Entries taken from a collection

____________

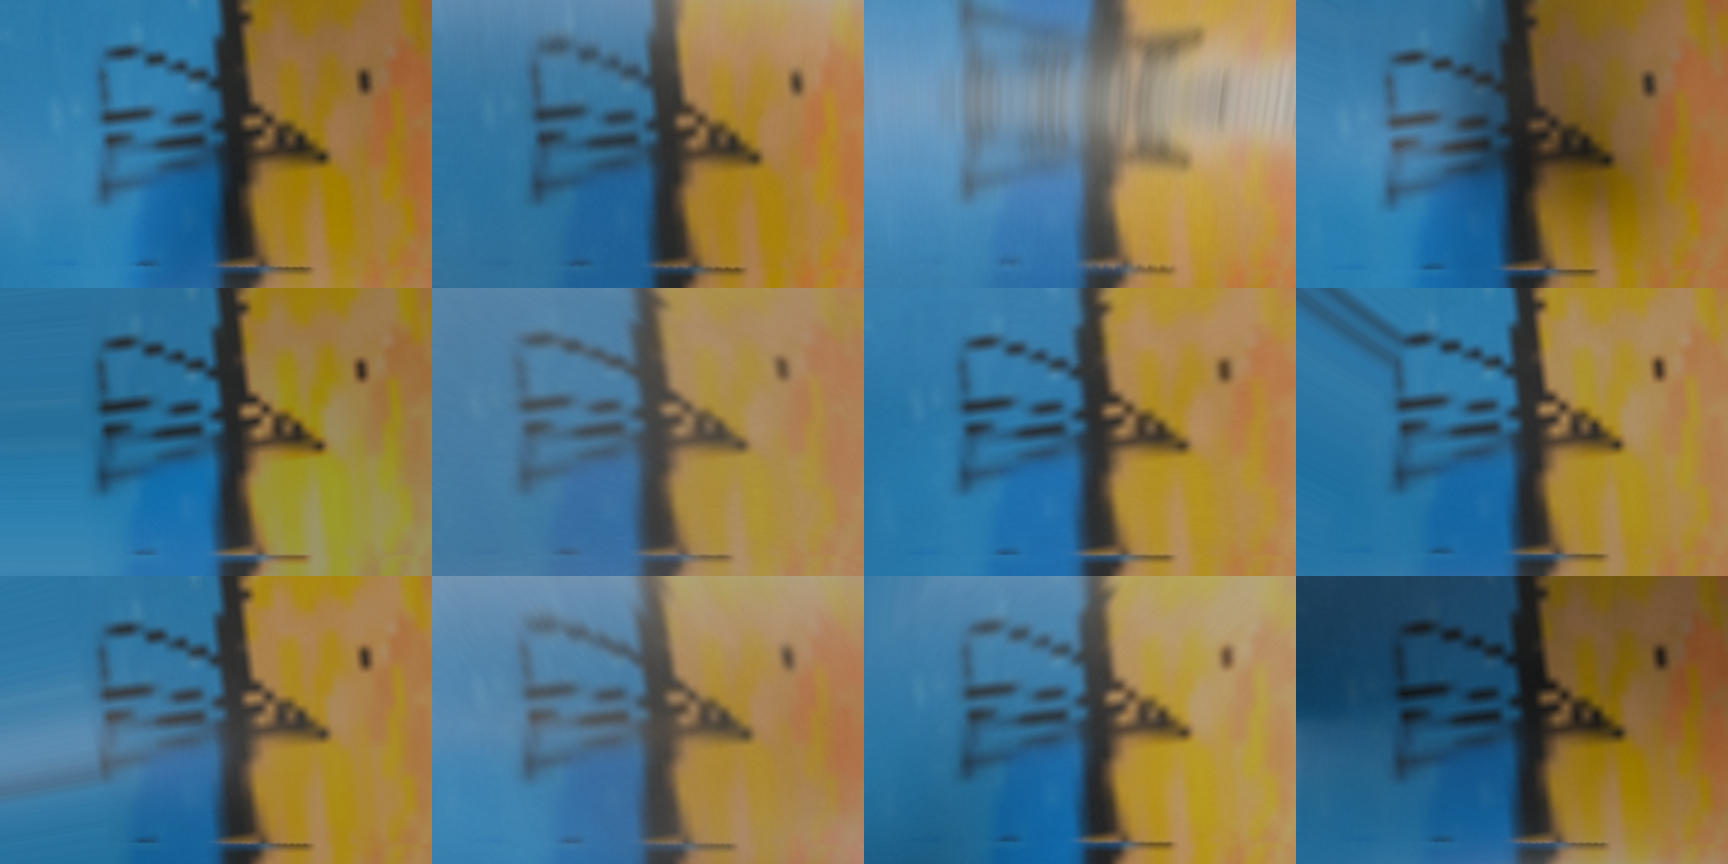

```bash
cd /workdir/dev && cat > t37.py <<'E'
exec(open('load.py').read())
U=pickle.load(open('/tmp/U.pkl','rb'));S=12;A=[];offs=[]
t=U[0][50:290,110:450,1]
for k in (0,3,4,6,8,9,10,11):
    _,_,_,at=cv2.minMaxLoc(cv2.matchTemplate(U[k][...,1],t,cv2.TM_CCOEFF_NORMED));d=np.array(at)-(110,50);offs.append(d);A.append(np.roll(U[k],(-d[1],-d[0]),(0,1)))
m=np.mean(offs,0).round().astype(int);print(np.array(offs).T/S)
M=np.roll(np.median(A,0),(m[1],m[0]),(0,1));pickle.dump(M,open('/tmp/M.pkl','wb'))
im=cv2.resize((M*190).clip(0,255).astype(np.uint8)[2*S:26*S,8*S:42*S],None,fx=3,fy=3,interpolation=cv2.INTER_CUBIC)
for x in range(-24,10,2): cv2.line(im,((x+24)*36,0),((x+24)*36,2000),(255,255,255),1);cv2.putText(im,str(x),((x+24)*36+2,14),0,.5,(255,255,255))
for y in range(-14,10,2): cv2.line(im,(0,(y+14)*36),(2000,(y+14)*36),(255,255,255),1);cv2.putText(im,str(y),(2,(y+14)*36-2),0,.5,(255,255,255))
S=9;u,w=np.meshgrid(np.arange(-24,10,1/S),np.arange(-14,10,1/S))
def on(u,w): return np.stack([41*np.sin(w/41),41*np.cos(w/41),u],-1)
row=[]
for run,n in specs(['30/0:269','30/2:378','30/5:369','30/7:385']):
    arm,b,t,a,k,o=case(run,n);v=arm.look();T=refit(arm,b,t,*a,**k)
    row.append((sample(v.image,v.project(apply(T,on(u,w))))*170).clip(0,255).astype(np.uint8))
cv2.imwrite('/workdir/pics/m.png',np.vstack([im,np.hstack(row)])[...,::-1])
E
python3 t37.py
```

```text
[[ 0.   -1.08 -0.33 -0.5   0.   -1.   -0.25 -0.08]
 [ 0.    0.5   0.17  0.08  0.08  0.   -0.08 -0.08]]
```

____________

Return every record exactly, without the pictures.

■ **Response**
```bash
cd /workdir/dev && cat > t37.py <<'E'
exec(open('load.py').read())
U=pickle.load(open('/tmp/U.pkl','rb'));S=12;A=[];offs=[]
t=U[0][50:290,110:450,1]
for k in (0,3,4,6,8,9,10,11):
    _,_,_,at=cv2.minMaxLoc(cv2.matchTemplate(U[k][...,1],t,cv2.TM_CCOEFF_NORMED));d=np.array(at)-(110,50);offs.append(d);A.append(np.roll(U[k],(-d[1],-d[0]),(0,1)))
m=np.mean(offs,0).round().astype(int);print(np.array(offs).T/S)
M=np.roll(np.median(A,0),(m[1],m[0]),(0,1));pickle.dump(M,open('/tmp/M.pkl','wb'))
im=cv2.resize((M*190).clip(0,255).astype(np.uint8)[2*S:26*S,8*S:42*S],None,fx=3,fy=3,interpolation=cv2.INTER_CUBIC)
for x in range(-24,10,2): cv2.line(im,((x+24)*36,0),((x+24)*36,2000),(255,255,255),1);cv2.putText(im,str(x),((x+24)*36+2,14),0,.5,(255,255,255))
for y in range(-14,10,2): cv2.line(im,(0,(y+14)*36),(2000,(y+14)*36),(255,255,255),1);cv2.putText(im,str(y),(2,(y+14)*36-2),0,.5,(255,255,255))
S=9;u,w=np.meshgrid(np.arange(-24,10,1/S),np.arange(-14,10,1/S))
def on(u,w): return np.stack([41*np.sin(w/41),41*np.cos(w/41),u],-1)
row=[]
for run,n in specs(['30/0:269','30/2:378','30/5:369','30/7:385']):
    arm,b,t,a,k,o=case(run,n);v=arm.look();T=refit(arm,b,t,*a,**k)
    row.append((sample(v.image,v.project(apply(T,on(u,w))))*170).clip(0,255).astype(np.uint8))
cv2.imwrite('/workdir/pics/m.png',np.vstack([im,np.hstack(row)])[...,::-1])
E
python3 t37.py
```

```text
[[ 0.   -1.08 -0.33 -0.5   0.   -1.   -0.25 -0.08]
 [ 0.    0.5   0.17  0.08  0.08  0.   -0.08 -0.08]]
```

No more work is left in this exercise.